Effect of preparation method on the mechanism for oxidation of C/C-BN composites

C/C-BN composites and C_f/BN/PyC composites exhibiting different structures for pyrolytic carbon (PyC) and boron nitride (BN) were studied comparatively to determine their oxidation behavior. This study used five types of samples. Porous C/C composites were modified with silane coupling agents (APS) and then fully impregnated in water-based slurry of hexagonal boron nitride (h-BN); the resulting C/C-BN preforms were densified by depositing PyC by chemical vapor infiltration (CVI), resulting in three types of C/C-BN composites. The other two C_f/BN/PyC composites were obtained by depositing a BN interphase and PyC in carbon fiber preforms by CVI; one was treated with heat, and the other was not.
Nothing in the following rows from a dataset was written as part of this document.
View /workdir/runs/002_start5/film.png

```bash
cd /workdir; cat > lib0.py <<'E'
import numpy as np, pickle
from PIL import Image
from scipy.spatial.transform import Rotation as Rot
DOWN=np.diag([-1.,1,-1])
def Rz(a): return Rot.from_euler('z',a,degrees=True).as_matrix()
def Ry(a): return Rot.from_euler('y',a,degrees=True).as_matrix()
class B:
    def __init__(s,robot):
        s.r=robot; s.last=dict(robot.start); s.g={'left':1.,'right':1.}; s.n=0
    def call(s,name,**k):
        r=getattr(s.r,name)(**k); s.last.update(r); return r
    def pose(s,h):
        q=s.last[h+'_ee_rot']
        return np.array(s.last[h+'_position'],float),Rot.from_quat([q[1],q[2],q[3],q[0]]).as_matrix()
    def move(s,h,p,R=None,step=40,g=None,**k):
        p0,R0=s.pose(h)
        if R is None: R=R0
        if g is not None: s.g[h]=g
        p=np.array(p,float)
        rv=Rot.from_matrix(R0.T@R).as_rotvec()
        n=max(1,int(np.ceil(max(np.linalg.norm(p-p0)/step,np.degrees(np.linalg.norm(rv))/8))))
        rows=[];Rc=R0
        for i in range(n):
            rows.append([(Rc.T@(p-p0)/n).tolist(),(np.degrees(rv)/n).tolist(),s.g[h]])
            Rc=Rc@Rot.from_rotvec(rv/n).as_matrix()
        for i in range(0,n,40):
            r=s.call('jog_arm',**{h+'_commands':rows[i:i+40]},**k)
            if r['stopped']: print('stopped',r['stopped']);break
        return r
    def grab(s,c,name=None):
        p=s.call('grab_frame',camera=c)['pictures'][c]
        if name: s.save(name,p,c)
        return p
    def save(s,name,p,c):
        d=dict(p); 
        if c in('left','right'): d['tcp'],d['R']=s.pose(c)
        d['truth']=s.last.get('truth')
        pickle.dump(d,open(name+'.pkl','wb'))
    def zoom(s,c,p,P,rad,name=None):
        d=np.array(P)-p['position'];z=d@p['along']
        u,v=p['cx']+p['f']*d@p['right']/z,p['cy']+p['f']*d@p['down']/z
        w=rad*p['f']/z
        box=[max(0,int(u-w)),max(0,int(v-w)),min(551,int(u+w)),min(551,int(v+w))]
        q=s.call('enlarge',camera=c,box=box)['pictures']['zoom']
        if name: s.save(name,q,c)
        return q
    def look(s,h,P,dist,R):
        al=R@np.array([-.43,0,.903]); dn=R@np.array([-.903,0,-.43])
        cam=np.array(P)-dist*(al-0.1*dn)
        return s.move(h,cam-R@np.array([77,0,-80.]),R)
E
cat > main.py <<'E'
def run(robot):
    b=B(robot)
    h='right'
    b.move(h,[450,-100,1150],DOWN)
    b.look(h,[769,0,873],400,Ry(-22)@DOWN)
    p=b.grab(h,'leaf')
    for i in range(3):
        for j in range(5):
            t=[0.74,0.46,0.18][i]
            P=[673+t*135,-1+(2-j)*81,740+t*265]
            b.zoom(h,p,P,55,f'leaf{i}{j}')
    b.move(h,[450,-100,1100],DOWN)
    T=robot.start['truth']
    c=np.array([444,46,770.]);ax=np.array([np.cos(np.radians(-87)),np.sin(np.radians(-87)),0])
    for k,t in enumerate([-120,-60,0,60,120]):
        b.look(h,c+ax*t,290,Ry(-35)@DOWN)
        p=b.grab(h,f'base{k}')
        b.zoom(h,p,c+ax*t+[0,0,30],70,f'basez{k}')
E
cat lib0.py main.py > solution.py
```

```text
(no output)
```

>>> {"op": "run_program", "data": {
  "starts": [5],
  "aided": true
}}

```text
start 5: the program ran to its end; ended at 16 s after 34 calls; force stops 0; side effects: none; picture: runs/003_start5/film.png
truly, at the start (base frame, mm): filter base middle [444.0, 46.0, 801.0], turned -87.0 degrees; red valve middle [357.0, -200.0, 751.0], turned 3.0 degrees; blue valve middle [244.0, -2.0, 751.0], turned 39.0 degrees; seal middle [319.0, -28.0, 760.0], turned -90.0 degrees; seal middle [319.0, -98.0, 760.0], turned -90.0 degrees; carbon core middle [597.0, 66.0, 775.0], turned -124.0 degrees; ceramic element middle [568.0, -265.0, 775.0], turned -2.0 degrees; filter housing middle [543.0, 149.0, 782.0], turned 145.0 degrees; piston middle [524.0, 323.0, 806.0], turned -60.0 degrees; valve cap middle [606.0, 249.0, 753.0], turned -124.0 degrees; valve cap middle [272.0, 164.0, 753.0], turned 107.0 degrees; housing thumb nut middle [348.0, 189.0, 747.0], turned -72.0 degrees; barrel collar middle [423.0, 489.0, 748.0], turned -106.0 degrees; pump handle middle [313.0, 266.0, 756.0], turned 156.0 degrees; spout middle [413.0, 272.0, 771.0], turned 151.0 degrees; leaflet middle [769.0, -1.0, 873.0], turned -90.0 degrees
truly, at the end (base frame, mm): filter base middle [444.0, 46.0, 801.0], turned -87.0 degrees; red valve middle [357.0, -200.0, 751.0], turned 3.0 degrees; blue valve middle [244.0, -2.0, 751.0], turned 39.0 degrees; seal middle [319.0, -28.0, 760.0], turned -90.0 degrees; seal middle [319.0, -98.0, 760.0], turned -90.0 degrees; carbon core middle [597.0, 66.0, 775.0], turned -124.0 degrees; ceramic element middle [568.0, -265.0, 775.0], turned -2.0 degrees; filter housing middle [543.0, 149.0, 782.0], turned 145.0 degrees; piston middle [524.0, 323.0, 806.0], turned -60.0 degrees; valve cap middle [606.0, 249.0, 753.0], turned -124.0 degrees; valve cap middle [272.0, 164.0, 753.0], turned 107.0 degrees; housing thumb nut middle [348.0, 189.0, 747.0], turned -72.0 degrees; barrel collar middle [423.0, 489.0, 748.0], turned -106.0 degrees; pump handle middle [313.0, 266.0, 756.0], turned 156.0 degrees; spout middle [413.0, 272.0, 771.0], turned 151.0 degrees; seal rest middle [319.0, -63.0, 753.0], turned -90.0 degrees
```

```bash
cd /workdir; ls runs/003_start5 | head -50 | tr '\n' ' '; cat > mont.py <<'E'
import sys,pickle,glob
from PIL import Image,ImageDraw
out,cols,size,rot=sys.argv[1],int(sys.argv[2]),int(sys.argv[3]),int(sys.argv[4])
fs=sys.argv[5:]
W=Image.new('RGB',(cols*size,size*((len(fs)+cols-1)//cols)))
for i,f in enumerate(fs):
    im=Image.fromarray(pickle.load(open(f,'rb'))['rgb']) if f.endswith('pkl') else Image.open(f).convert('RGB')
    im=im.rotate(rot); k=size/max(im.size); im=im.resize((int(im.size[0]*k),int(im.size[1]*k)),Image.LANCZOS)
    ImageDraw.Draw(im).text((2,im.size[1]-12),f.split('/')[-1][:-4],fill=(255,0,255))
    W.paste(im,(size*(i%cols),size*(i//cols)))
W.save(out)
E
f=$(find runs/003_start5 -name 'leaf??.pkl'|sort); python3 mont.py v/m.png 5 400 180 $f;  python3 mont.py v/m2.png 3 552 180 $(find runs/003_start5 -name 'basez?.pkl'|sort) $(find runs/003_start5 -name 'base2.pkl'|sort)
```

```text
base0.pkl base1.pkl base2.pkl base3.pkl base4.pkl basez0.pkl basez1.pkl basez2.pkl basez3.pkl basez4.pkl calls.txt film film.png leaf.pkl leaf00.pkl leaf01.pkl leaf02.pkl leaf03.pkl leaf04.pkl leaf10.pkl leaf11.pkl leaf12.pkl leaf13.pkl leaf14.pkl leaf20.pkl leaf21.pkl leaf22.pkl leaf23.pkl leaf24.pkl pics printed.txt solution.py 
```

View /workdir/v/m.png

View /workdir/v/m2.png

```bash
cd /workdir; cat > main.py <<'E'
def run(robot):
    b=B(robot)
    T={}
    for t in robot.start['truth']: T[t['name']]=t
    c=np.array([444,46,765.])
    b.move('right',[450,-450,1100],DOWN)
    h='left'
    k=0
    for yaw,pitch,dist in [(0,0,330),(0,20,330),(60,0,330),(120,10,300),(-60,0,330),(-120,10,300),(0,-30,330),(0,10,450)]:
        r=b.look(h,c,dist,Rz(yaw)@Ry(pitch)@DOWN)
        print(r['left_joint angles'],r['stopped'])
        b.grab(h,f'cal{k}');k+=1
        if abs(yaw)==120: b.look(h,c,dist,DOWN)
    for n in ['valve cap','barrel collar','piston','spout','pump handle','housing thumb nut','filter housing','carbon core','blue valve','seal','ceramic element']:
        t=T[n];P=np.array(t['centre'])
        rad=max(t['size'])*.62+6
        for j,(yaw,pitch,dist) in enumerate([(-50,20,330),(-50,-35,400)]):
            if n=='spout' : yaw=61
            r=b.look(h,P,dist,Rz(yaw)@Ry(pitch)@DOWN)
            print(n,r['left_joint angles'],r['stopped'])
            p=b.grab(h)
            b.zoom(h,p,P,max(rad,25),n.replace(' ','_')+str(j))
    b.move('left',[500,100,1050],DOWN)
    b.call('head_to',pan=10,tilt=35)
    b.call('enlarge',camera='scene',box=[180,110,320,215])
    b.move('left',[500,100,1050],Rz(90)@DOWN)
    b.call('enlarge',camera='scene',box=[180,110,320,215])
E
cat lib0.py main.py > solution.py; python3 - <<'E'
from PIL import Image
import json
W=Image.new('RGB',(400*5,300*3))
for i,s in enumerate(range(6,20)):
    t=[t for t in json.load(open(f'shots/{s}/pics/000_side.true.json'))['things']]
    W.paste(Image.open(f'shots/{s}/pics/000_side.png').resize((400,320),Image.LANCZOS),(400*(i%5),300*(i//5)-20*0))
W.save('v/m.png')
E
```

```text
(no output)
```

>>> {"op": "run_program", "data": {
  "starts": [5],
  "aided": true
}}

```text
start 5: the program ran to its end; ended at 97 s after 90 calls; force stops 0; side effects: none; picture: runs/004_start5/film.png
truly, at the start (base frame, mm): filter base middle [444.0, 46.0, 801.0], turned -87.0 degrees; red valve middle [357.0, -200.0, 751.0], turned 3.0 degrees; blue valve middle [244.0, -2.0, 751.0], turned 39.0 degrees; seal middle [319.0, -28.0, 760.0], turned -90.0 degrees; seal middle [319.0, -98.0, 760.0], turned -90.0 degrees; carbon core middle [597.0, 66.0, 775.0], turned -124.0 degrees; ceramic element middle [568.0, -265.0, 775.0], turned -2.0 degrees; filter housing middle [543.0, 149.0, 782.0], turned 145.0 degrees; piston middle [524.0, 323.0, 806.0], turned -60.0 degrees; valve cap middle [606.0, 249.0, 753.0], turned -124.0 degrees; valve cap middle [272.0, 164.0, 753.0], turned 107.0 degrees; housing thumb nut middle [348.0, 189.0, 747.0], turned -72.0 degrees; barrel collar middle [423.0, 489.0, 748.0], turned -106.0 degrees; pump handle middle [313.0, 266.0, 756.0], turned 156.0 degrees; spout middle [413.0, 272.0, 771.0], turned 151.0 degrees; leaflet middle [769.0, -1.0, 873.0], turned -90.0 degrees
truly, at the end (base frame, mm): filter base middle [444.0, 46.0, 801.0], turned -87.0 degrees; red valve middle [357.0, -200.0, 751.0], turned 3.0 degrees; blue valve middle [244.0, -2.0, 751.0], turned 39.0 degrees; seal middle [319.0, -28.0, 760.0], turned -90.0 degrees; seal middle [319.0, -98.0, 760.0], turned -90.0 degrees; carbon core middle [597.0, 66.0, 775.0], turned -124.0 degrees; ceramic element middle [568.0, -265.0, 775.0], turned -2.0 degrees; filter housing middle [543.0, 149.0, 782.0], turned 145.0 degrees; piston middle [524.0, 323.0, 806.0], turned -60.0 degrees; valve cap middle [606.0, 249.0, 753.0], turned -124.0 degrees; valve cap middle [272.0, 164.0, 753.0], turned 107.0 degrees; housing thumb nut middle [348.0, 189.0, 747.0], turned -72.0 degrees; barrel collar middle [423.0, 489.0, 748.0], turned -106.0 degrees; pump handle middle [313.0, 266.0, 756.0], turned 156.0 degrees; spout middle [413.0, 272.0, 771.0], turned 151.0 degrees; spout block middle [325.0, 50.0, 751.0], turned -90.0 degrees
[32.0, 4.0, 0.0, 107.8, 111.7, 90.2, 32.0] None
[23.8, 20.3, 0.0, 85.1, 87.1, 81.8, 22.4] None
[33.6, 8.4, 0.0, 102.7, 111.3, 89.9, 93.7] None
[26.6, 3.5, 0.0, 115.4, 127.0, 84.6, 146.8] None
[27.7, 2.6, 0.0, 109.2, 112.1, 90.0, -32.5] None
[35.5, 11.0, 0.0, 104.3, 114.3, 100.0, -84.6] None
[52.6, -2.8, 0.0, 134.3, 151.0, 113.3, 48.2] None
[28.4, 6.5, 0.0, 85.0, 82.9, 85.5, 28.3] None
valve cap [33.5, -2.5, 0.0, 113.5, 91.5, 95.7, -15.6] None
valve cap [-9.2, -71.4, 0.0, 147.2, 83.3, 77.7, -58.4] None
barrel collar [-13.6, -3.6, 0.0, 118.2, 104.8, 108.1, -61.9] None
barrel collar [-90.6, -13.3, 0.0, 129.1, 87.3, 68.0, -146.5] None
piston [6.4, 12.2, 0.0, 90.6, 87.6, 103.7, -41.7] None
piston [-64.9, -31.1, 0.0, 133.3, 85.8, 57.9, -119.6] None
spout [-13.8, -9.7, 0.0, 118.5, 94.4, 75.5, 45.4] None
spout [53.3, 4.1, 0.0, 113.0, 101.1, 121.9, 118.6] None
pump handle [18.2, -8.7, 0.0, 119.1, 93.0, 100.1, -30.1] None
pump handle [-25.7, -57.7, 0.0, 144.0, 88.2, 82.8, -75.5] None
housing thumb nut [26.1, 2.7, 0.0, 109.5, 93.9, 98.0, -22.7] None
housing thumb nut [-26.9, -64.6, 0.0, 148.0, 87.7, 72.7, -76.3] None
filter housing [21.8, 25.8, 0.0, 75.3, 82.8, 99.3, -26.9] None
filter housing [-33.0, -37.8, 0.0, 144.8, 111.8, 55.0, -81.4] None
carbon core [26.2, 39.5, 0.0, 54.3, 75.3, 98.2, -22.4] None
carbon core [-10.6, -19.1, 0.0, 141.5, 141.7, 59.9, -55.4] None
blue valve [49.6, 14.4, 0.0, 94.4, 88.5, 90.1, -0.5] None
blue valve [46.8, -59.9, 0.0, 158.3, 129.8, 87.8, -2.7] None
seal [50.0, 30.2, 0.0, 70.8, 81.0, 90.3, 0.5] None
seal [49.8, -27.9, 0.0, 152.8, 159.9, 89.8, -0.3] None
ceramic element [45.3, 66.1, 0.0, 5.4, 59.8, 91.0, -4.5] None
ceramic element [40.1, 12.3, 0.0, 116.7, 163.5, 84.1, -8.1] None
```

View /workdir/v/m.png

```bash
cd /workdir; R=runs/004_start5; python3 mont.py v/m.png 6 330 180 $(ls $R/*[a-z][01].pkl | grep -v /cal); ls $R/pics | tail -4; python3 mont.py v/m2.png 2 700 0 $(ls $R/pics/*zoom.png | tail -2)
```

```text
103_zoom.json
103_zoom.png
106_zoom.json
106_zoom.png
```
This study was focused on determining how the PyC deposition mechanism, morphology and pore structure were affected by the method of BN introduction. In the 600–900 °C temperature range, the C_f/BN/PyC composites and C/C composites underwent oxidation via a mixed diffusion/reaction mode. The C/C-BN composites had a different pore structure due to the formation of nodules comprising h-BN particles; both interfacial debonding and cracking were reduced, resulting in higher resistance to gas diffusion, lower oxidation rate and larger activation energy (Ea) in the temperature range 600–800 °C. In addition, the mechanism for oxidation of C/C-BN composites gradually exhibited diffusion control at 800–900 °C because the formation of h-BN oxidation products healed the defects. The oxidation mechanism was more dependent on pore structure than on BN structure or content.     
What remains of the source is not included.